The 28-Day Veggie Challenge
You know you’re supposed to eat your vegetables, but do you? The USDA recommends 2-3 cups of vegetables per day and yet 87 percent of Americans are not reaching this amount. WHOA!!! That’s why we’re doing a 28-Day Veggie Challenge to get you in check and up that veggie intake in a fun way!
But we know that choosing vegetables isn’t always the easiest choice. Believe us, we’ve been in your shoes; you make the smart decision to order vegetables as your side at a restaurant and what comes out is a pile of under-seasoned broccoli and cauliflower mush. Right then and there, you decide you hate vegetables.
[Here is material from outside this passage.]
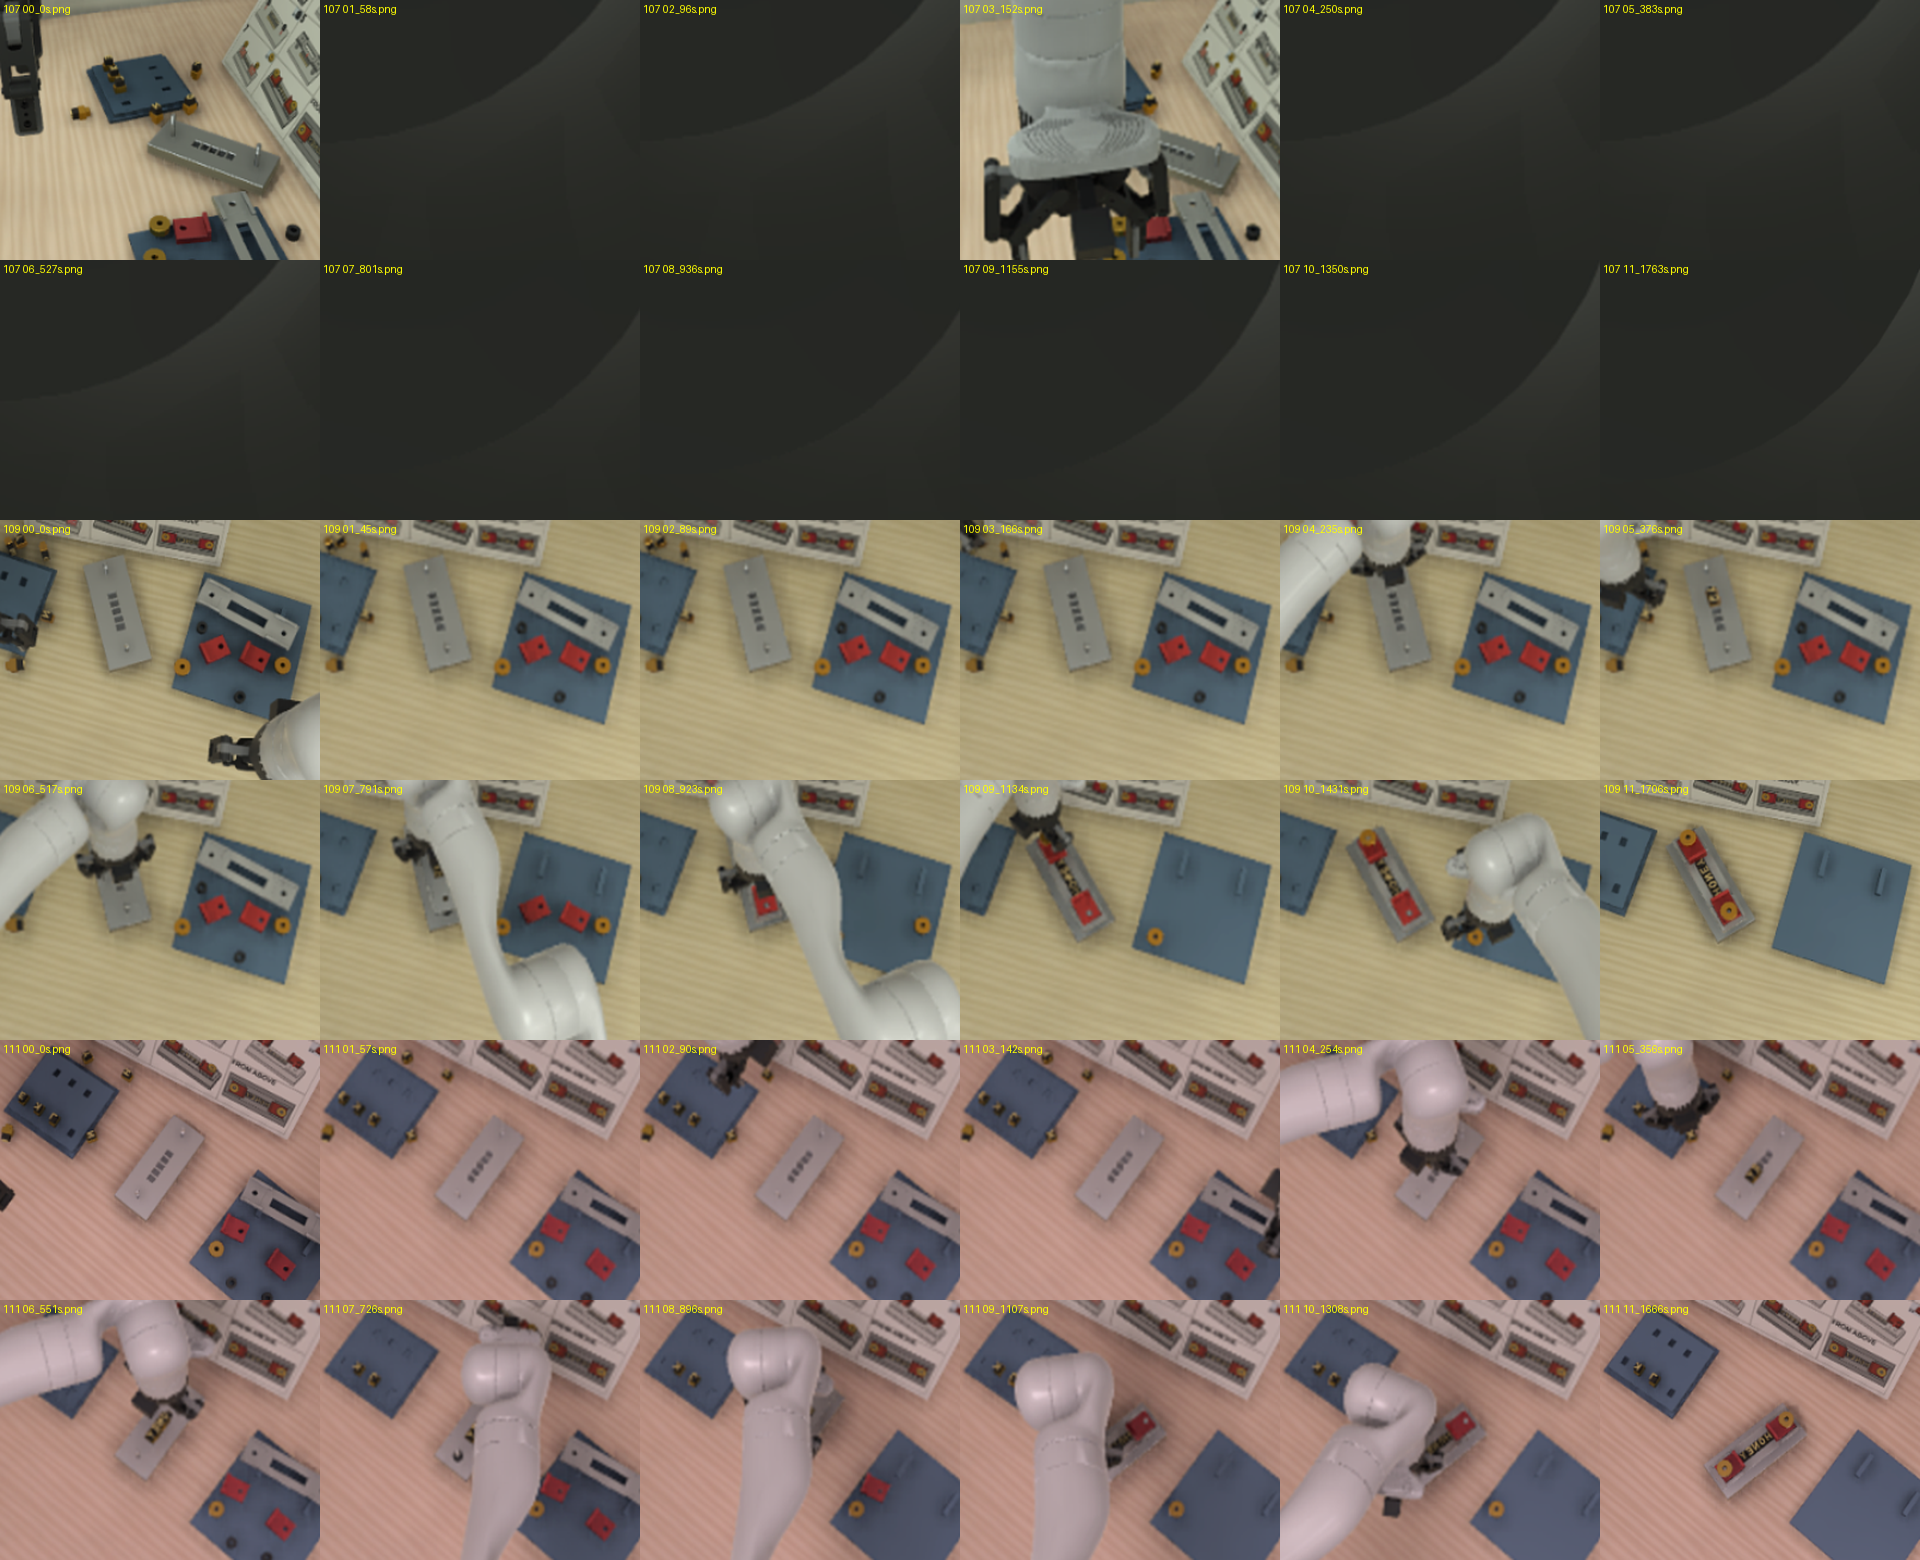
But we want to change that and teach you how to make veggies taste amazing!! Which is why for every vegetable we feature over the next 28 days, we’re giving you three (and sometimes more!) delicious ways to prepare them so you’re sure to find a way that works for you!
Why Eat Vegetables
It’s probably not a surprise to you that vegetables are full of nutrients, phytonutrients, antioxidants and key vitamins and minerals. They are known to reduce the risk of many chronic diseases and provide nutrition to support your overall health and maintenance of your body. They are low in fat, high in fiber, contain no cholesterol and add color and variety to your meals.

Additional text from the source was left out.